La lointaine légende du projet d’école

Après quelques années à avoir arpenté les bancs de la fac j’ai enfin accédé à une mission qui me passionnait : le professorat.

Me voilà donc ravi de fréquenter une salle des profs, l’envers du décor et la joie d’accompagner des élèves dans les apprentissages et dans leur émancipation. Ma première année s’est bien déroulée : l’institution a été sympa, elle m’a nommé sur mon poste en plein milieu des vacances d’été. Les écoles sont moins sympathiques par contre, bizarrement personne ne répondait fin juillet. Heureusement j’ai vite appris à être moderne, la première chose que l’on m’a inculqué c’est de monter des séquences sur une tablette. L’école n’en avait pas mais ce n’est pas un drame. Les élèves sont globalement gentils, surtout celui pour lequel les collègues avaient déjà fait 4 IP sans réponse.

Puis est arrivé le COVID où j’ai pu dévoiler tous mes talents auprès des parents en utilisant mon propre téléphone et mon propre ordinateur. Difficile quand même de faire passer tous les jours, comme exigé par l’institution, mes tests de fluence en lecture par internet.

J’ai mis ces difficultés sur le compte de la situation sanitaire. Après tout, qui aurait pu prévoir qu’en démontant les services publics nous allions finir par le payer ?

Je ne suis plus trop rassuré par la bienveillance de mon institution avec cette deuxième rentrée: fourniture de masques immettables, instructions contraires permanentes, appels constants à projets rayonnants, convocation le soir et les mercredis à des animations pédagogiques passionnantes au mépris de la fatigue et de la vie de famille. Il parait qu’il y a dix ans les GA (gentil-le-s animateur-rices) racontaient le strict contraire de ce qu’ils-elles transmettent maintenant, sur injonction, du ministère.

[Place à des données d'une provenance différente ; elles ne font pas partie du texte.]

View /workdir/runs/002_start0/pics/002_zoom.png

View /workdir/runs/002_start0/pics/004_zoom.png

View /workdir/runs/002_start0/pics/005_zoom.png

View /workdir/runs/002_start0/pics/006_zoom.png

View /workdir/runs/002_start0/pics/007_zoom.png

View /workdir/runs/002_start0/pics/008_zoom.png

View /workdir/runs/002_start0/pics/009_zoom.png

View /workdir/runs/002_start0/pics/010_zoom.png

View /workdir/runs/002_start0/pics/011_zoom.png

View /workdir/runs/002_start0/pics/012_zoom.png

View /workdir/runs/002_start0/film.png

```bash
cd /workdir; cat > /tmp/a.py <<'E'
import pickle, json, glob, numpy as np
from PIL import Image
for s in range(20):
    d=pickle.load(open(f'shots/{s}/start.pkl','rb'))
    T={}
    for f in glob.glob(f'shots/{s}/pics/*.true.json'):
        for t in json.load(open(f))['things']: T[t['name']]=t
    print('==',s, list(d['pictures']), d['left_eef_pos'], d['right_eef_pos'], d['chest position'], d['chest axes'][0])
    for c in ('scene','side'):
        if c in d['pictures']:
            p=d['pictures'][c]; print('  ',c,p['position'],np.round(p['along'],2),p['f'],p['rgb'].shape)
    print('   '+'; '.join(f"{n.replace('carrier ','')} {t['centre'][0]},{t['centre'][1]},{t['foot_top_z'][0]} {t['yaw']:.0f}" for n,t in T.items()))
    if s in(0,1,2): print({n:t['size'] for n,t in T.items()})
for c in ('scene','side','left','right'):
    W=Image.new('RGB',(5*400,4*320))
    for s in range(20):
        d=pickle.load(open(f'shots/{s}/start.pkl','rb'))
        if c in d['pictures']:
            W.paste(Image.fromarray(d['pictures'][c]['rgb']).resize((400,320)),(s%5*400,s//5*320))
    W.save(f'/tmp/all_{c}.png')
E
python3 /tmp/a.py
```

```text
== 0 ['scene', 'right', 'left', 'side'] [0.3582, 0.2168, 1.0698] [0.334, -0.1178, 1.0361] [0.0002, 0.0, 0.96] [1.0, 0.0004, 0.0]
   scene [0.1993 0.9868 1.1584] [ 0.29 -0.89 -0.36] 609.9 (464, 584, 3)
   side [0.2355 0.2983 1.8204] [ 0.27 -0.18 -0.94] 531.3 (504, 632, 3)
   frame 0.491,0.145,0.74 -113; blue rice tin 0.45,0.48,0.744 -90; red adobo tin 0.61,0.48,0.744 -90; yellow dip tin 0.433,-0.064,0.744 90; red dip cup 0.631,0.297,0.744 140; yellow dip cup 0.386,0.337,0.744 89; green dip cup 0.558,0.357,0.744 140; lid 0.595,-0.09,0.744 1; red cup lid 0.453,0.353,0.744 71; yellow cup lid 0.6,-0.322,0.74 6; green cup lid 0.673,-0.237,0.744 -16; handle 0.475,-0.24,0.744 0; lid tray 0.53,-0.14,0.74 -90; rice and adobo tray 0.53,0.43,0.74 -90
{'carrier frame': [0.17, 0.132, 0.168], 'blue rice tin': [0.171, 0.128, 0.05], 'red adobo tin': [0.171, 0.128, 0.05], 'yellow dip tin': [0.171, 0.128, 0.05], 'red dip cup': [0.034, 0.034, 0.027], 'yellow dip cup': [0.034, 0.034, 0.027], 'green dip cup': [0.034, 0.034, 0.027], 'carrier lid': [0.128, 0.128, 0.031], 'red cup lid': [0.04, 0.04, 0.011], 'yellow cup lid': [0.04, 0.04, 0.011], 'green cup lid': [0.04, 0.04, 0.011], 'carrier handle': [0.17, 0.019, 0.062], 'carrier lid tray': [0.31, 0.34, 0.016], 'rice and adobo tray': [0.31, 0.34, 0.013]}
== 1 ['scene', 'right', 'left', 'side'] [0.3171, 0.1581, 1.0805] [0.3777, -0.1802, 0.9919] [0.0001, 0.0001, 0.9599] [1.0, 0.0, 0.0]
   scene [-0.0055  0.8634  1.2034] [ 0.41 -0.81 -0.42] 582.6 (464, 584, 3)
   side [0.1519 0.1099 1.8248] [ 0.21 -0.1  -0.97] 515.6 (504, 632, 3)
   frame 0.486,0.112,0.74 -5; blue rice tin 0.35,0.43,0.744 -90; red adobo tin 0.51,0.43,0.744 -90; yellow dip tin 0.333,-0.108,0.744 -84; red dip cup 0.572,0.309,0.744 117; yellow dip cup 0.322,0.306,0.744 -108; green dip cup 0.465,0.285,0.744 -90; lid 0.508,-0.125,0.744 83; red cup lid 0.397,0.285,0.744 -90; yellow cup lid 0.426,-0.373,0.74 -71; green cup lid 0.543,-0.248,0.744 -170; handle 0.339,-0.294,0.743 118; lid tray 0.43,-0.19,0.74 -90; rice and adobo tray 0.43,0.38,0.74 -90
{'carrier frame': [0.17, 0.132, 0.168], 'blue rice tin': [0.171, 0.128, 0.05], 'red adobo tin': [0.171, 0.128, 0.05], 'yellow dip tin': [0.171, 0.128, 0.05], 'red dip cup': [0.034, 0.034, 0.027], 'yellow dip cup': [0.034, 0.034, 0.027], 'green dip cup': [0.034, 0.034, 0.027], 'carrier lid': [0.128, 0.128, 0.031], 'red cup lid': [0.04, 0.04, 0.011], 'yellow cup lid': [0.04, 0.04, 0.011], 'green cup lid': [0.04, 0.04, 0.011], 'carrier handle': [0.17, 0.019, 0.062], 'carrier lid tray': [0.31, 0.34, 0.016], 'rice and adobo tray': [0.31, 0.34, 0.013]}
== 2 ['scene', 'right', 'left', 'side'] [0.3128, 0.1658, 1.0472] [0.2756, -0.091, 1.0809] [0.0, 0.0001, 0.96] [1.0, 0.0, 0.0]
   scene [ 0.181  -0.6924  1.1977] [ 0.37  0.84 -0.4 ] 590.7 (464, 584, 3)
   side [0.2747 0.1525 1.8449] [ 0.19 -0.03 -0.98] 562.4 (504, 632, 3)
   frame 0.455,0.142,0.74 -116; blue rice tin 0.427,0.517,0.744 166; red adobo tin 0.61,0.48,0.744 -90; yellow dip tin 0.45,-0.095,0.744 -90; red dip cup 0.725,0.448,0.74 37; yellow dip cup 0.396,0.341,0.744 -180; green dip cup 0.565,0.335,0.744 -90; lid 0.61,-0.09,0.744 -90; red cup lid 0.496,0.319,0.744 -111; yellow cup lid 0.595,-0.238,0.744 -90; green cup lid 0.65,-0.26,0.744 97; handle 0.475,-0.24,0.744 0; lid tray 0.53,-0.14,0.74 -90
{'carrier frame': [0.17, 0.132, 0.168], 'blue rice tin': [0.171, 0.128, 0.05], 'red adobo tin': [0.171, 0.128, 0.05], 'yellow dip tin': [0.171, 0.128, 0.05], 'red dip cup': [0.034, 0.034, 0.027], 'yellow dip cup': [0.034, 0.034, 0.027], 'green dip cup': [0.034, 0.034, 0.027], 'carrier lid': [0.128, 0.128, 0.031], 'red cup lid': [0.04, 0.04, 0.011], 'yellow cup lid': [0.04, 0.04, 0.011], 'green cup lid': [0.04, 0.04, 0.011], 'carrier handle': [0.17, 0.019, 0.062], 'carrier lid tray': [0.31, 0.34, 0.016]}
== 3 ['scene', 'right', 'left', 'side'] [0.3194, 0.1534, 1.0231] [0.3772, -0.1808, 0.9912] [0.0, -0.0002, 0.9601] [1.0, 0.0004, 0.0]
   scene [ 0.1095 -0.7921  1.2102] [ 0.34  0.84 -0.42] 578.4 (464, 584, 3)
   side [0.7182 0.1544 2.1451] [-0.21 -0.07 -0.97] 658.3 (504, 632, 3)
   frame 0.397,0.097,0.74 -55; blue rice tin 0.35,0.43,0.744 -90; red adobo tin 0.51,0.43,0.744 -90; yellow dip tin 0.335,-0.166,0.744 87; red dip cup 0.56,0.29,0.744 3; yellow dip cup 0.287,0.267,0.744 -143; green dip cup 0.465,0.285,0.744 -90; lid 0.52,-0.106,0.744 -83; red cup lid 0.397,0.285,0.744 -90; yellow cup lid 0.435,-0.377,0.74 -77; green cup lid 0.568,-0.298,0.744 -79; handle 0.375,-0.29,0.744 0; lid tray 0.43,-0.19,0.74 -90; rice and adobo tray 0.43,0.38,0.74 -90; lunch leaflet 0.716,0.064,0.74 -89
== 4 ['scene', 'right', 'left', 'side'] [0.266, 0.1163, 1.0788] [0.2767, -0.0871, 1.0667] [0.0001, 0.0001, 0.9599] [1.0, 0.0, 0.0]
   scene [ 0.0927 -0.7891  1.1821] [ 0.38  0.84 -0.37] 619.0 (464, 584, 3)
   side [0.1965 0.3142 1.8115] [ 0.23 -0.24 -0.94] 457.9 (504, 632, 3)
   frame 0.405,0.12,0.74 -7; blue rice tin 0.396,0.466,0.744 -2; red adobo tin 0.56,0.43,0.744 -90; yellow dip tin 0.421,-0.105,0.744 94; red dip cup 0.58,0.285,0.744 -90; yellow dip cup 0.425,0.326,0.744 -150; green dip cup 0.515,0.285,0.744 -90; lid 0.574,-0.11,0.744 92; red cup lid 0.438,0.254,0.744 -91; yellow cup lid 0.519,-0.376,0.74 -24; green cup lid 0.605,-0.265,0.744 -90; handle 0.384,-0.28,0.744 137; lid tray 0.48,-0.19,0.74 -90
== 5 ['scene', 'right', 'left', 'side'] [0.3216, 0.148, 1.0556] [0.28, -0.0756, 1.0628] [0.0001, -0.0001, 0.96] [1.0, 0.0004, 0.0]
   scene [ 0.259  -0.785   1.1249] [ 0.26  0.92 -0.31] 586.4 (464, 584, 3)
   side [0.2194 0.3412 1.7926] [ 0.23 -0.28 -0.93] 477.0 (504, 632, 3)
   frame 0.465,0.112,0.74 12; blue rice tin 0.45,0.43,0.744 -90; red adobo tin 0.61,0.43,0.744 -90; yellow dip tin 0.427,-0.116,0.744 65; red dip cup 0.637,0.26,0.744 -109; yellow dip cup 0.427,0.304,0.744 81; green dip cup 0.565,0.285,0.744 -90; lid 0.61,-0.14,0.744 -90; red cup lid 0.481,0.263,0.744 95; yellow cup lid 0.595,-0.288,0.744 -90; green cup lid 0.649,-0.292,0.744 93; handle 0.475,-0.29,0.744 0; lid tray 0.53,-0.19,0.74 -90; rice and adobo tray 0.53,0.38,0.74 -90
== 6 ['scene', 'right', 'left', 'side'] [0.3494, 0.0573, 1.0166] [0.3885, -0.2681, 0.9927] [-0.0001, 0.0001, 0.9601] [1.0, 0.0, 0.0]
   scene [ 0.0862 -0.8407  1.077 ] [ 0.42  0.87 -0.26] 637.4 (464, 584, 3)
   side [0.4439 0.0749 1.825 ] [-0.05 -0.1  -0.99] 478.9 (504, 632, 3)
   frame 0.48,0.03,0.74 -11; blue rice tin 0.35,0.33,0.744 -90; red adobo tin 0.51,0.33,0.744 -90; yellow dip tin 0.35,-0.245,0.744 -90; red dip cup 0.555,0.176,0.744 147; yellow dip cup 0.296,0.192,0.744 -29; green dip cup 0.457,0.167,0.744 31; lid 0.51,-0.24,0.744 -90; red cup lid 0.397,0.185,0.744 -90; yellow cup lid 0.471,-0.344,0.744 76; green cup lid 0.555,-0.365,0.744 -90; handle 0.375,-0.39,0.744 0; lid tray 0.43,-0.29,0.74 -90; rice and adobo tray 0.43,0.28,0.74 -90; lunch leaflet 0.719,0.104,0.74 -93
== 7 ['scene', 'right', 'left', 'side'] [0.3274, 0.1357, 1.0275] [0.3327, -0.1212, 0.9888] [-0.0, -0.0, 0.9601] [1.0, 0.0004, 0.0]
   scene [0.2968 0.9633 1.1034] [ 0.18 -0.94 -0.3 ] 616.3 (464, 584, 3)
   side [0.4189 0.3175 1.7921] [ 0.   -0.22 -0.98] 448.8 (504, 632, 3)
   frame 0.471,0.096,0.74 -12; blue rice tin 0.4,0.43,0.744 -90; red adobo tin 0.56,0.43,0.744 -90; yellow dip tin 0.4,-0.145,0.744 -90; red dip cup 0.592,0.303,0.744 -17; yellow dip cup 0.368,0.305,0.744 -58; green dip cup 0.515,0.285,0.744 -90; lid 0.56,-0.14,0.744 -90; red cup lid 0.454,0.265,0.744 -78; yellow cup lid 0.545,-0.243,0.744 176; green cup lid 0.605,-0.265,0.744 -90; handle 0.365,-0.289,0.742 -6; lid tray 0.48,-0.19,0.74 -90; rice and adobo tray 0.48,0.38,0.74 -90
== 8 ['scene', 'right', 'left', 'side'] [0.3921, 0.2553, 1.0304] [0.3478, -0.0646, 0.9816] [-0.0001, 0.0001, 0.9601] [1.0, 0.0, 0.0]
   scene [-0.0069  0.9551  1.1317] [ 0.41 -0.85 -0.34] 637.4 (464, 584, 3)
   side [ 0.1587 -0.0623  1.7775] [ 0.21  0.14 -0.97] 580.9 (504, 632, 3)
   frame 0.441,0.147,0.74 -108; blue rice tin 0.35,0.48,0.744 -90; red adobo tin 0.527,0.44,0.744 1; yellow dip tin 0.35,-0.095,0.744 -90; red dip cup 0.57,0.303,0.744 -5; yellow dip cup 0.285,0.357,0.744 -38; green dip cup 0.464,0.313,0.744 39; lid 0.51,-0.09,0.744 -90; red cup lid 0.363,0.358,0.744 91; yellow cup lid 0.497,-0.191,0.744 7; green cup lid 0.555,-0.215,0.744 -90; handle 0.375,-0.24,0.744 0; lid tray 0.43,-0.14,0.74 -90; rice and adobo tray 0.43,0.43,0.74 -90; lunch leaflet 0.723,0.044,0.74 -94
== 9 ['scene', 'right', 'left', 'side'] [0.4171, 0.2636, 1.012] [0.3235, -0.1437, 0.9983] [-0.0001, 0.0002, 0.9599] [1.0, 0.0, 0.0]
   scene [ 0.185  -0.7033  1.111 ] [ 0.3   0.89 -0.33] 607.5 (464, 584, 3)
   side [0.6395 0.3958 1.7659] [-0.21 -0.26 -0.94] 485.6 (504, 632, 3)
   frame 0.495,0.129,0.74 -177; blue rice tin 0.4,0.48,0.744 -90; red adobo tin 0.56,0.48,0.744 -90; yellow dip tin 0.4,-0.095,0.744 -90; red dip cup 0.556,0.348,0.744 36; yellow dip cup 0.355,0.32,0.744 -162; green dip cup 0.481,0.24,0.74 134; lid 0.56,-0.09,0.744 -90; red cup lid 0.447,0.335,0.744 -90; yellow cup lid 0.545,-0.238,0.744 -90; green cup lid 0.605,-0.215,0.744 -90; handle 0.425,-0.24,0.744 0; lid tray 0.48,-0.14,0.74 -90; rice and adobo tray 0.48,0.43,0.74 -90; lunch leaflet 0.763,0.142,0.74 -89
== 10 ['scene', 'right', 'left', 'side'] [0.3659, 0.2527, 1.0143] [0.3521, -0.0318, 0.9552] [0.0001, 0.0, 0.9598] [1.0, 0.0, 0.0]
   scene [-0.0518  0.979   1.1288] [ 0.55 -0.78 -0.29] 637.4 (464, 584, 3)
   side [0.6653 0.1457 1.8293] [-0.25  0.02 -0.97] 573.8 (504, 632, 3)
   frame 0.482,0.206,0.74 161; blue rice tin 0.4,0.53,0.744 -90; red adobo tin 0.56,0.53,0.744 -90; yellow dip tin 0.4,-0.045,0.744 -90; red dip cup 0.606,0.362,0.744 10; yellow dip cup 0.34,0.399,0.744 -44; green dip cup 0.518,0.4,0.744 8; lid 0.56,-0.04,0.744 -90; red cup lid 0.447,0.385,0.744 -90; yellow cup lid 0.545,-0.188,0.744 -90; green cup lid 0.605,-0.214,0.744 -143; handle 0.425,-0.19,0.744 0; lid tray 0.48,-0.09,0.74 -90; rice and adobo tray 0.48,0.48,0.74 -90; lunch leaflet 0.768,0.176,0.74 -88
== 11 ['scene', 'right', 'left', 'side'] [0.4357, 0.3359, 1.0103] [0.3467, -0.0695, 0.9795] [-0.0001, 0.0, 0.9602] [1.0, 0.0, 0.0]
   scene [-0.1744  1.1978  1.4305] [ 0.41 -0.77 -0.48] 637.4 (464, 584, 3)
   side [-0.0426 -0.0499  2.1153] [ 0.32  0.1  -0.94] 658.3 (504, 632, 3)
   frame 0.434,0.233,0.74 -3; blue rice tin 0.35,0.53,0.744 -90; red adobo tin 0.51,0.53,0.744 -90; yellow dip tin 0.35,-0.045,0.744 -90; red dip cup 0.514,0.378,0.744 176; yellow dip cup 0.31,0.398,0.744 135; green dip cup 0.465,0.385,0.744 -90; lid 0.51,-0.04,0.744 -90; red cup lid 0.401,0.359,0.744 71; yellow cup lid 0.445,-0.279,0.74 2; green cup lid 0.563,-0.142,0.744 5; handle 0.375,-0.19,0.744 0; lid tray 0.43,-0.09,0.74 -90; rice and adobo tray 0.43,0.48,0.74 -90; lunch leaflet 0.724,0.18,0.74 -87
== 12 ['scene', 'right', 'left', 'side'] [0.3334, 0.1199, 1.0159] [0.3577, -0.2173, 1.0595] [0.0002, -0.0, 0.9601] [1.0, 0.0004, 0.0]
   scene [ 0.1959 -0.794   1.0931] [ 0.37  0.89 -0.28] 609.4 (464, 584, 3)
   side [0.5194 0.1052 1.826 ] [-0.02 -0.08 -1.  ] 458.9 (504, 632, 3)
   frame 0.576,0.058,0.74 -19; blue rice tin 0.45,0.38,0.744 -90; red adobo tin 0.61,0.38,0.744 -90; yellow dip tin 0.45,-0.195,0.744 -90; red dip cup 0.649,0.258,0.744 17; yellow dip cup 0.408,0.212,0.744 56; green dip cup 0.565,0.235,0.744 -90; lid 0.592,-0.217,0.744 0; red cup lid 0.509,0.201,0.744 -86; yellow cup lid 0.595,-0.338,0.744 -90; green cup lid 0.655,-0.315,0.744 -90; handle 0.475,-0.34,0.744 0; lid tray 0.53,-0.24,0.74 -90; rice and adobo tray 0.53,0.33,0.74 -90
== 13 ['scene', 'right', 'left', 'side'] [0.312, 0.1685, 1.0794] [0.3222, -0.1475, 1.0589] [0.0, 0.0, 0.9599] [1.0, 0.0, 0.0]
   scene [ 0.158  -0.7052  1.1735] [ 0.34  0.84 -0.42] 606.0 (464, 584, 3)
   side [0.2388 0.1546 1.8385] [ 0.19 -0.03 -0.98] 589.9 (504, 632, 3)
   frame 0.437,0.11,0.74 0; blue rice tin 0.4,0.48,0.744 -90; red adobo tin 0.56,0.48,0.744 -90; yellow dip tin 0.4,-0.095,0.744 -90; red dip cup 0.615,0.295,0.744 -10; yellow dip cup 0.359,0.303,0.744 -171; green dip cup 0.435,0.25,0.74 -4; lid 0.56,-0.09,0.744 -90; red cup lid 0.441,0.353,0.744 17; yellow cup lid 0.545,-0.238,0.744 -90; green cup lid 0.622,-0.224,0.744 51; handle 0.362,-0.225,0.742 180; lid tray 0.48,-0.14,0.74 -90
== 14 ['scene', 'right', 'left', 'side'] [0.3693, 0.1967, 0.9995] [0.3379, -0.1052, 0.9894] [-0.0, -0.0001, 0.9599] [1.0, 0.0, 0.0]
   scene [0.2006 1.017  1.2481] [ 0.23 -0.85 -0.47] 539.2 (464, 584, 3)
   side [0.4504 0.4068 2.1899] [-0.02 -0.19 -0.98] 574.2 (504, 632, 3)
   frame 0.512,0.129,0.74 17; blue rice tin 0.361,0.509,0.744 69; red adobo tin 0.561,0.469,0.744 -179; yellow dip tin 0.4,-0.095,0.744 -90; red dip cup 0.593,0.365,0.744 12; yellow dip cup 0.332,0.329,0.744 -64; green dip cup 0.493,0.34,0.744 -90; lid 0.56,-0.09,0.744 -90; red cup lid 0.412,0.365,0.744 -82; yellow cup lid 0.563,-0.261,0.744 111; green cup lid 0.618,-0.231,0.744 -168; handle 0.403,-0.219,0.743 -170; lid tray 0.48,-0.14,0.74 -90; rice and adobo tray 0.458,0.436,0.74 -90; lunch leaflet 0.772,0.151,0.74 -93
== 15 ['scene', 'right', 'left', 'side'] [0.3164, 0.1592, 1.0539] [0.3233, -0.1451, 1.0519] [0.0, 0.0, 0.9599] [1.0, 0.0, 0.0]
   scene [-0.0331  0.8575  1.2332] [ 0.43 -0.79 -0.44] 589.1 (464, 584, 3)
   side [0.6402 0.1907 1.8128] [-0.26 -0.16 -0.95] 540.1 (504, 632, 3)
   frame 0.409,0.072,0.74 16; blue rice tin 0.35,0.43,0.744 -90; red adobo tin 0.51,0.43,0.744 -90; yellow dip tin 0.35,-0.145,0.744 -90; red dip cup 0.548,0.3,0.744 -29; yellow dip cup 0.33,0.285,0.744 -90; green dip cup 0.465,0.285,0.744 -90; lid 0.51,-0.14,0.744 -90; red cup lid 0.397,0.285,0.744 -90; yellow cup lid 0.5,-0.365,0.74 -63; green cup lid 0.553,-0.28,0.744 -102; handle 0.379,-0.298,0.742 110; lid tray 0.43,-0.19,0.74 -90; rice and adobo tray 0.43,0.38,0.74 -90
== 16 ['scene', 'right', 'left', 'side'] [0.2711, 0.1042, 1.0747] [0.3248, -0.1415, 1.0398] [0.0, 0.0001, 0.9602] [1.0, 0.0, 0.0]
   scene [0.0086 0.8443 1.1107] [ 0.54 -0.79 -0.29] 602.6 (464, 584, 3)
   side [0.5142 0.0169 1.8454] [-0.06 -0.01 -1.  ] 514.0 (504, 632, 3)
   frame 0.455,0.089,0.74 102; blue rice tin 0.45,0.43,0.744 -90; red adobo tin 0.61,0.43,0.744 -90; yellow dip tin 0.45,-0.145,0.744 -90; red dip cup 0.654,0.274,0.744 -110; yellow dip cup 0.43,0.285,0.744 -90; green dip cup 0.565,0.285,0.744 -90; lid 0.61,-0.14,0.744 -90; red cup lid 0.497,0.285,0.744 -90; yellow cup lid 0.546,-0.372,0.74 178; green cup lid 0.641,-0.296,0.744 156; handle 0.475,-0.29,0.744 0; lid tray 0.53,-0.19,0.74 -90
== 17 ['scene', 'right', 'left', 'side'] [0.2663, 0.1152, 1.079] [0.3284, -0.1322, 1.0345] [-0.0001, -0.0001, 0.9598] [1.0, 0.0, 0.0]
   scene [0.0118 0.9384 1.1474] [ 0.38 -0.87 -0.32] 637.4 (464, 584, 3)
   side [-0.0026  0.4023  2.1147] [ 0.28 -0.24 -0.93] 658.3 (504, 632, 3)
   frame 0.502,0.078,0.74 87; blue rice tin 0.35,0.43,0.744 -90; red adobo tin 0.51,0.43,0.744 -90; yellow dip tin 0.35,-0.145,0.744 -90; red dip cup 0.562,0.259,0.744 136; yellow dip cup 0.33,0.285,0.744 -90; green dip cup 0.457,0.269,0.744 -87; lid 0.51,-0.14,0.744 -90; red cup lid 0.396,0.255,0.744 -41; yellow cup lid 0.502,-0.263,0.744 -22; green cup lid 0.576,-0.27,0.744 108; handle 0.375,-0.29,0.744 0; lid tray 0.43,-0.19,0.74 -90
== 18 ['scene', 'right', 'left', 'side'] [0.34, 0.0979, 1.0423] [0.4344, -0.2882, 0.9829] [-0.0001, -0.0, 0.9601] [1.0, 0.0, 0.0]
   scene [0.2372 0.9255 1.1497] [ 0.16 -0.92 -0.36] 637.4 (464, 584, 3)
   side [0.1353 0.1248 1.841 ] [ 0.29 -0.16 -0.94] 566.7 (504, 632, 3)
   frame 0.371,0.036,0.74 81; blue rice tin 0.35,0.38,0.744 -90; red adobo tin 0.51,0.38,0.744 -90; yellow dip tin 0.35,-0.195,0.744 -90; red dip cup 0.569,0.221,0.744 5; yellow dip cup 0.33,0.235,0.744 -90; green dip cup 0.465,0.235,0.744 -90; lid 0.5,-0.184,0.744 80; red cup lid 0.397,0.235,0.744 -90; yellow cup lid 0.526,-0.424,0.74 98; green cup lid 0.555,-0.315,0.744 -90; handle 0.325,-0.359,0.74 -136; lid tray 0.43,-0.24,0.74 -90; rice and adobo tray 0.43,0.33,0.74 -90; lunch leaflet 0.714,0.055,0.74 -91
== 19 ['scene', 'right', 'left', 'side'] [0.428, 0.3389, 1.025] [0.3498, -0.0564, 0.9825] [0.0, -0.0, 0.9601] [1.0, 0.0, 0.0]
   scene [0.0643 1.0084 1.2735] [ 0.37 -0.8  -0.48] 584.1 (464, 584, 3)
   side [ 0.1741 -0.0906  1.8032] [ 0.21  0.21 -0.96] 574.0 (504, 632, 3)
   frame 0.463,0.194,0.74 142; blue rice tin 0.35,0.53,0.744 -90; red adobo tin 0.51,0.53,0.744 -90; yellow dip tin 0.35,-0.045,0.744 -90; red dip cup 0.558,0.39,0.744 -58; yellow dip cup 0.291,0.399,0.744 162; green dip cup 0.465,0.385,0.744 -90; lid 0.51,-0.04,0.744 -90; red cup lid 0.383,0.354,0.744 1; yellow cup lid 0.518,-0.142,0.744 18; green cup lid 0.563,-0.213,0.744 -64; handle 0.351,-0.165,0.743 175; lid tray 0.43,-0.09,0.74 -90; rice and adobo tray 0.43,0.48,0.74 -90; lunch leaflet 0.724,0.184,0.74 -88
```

Comme il parait qu’il n’y a que les imbéciles qui ne changent pas d’avis, je me dis du coup que l’Education Nationale est remplie de génies incompris.

Est arrivé ensuite une chose que je ne connaissais que de réputation : le projet d’école. On m’en avait parlé mais je pensais que c’était une légende, comme les licornes, un gouvernement de gauche, ou l’école de la confiance. Une collègue tremblotante me racontait autour de son quinzième café de la matinée qu’il fut un temps lointain où les écoles pouvaient monter leur projet propre à partir de leur expérience de groupe et des élèves qu’ils accompagnent. Même qu’ils en discutaient de manière informelle ensemble entre midi et deux car à l’époque il n’y avait pas d’APC.

Du coup je n’ai pas entièrement compris à la lecture de la trame du projet pourquoi les puissances de l’axe étaient fondées sur ADAGE et le 100% EAC. Mon indicateur à N+2 devait être déréglé sur ses fondamentaux. Même après deux PET cela restait abscons, peut-être ai-je besoin d’un PPRE ou d’un PAP.

Dans l’équipe c’est plein de collègues plus vieux ou plus vieilles que moi. Parfois ils disent du mal de leurs élèves. Au début je trouvais ça un peu déplacé mais finalement quand je vois le travail qu’ils et elles continuent de faire auprès d’eux je me dis qu’ils sont plus bienveillant-e-s que l’institution. Du coup on a joué à un vieux truc : chacun a mis un mot étrange sur des bouts de papier : performance, indicateur, fluence, parcours santé, label, heuristique, guide orange et framboise, fondamentaux, prédicat (ça c’est le cynique de l’équipe qui l’a rajouté en se demandant si ça passerait). On a tout mélangé pour faire des phrases et on l’a renvoyé en écrivant à chaque bas de page « pour l’école de la confiance ».

Nous verrons si cela passe, mais après tout comme nous cochons tous les mots clefs demandés par le ministère et le rectorat…  ça ne serait pas la première chose incompréhensible que je vois passer depuis que j’ai débuté il y a un an.